I have a table storing parts relationships and I want to identify the items in the relationship chain. I have individual and assembled KIT type of parts.

CREATE TABLE t AS SELECT * FROM (

SELECT 'A' v1, 'S' relation_type, 'B' v2, 'O' relation_direction, NULL component FROM DUAL UNION ALL

SELECT 'B', 'S' ,'C',  'O', NULL FROM DUAL UNION ALL

SELECT 'D', 'S' , 'E',  'O', NULL FROM DUAL UNION ALL

SELECT 'E', 'S' , 'F',  'T', NULL FROM DUAL UNION ALL

SELECT 'Y', 'M' , 'Y1', NULL, NULL FROM DUAL UNION ALL

SELECT 'Y', 'M' , 'Y2', NULL, NULL FROM DUAL UNION ALL

SELECT 'X', 'S' , 'X1', NULL, 'C' FROM DUAL UNION ALL

SELECT 'X', 'R' , 'X2', NULL, 'C' FROM DUAL UNION ALL

SELECT 'X0','S' , 'X1', 'T', 'C' FROM DUAL UNION ALL

SELECT 'Y0','S' , 'Y1', 'O', NULL FROM DUAL UNION ALL

SELECT 'Y1','S' , 'Y11', 'O', NULL FROM DUAL UNION ALL

SELECT 'B', 'S' , 'A',  'O', NULL FROM DUAL)

I have given the explanation below about relation, their direction, and KIT identification.


Relation type 'S' is superseded type of relation and is combined with relation_direction 'O' one way and 'T' two way.

One way means you can go in forwarding direction in relation i.e. A -> B -> C.

Two way means you have to go backward first and then go forward i.e. D -> E <-> F

Relation type 'M' are KITs made of multiple parts for marketing and promotional purpose. Relation direction doesn't matter here. There can be only one parent in such relation.

Y -> Y1

Y -> Y2

The last relation is identified by the component column which can have only value 'C' and this means it is a component type of relation. Relation direction doesn't matter here.

There can be only one parent in such relation. 

SELECT 'X', 'S' , 'X1', NULL, 'C' FROM DUAL UNION ALL i.e. A row with relation_type 'S' and component as 'C' denotes the major part of the KIT.

SELECT 'X', 'R' , 'X2', NULL, 'C' FROM DUAL UNION ALL i.e.

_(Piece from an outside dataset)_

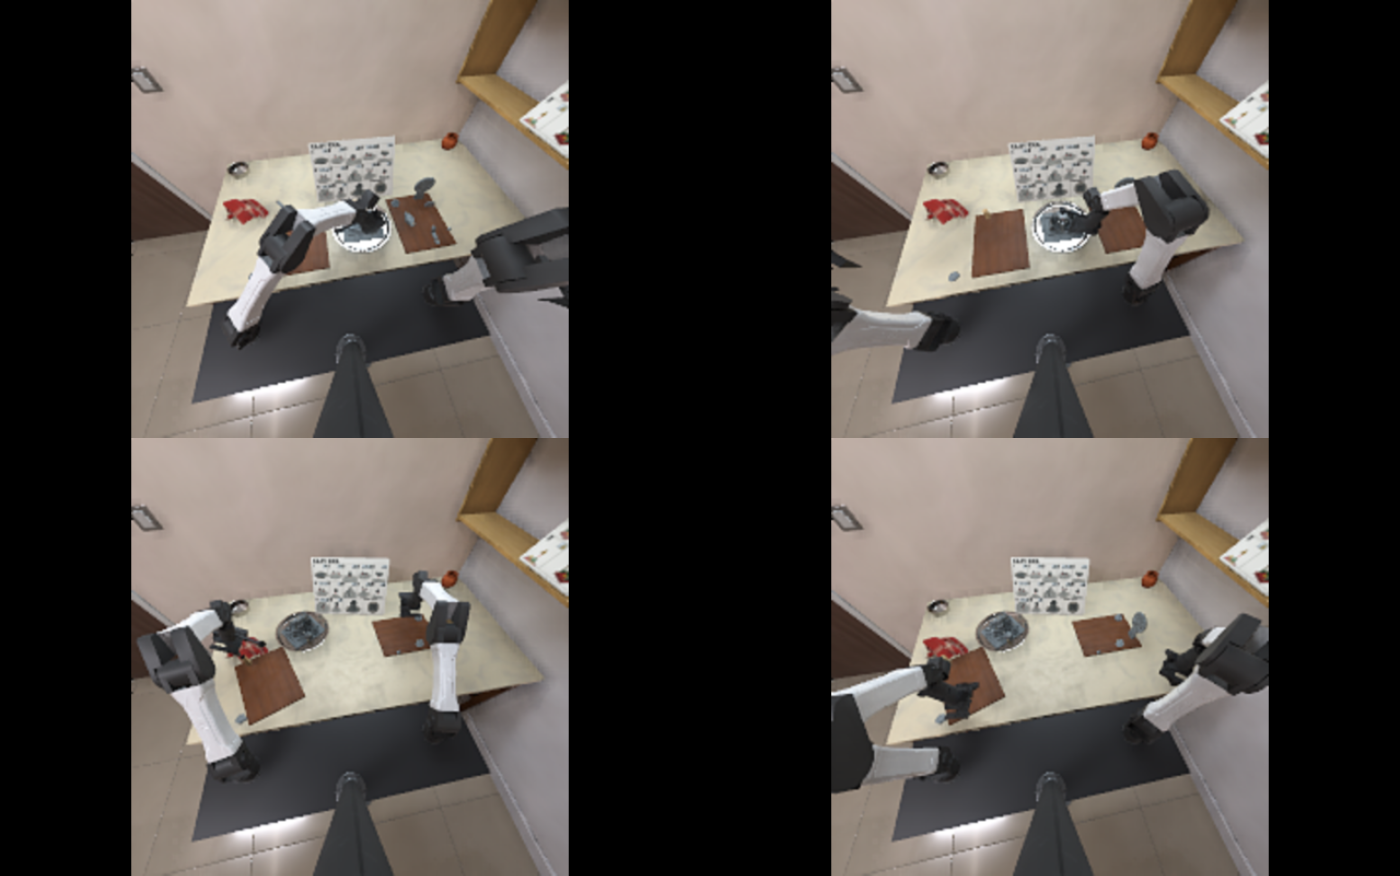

A row with relation_type 'R' and component as 'C' denotes the minor part of the KIT.

X -> X1

X -> X2

Expected output - 

When passed item A as parameter then - 

parent child

A B

A C

When passed item B as parameter then - 

parent child

B C

When passed item D as parameter then - 

parent child

D E

D F

When passed item E as parameter then - 

parent child

E F

When passed item F as parameter then (because of E <--> F traverse back)- 

parent child

E F

When passed item Y as parameter then (Check the only row of relation type M for the part)-

parent child

Y    Y1

Y    Y2

When passed item X as parameter then (Check the only row of the component as C for the part)-

parent child

X    X1

X X2


The last row is to show that there can be recursive relation which we shouldn't include in the result.

Best Answer

  • mathguy
    mathguy Member Posts: 9,717 Gold Crown
    Accepted Answer

    Case 2 can be fixed relatively easily. For example, you could add this at the end of the query:

    ...
    union all
    select :item, :item from dual where not exists (select * from h union all select * from q)
    


    Case 1 has two logical problems, neither of which can be fixed through code - you need to decide how the data itself must be interpreted. I mentioned one of them already, and the other one hadn't occurred to me (even though it was already present in the data).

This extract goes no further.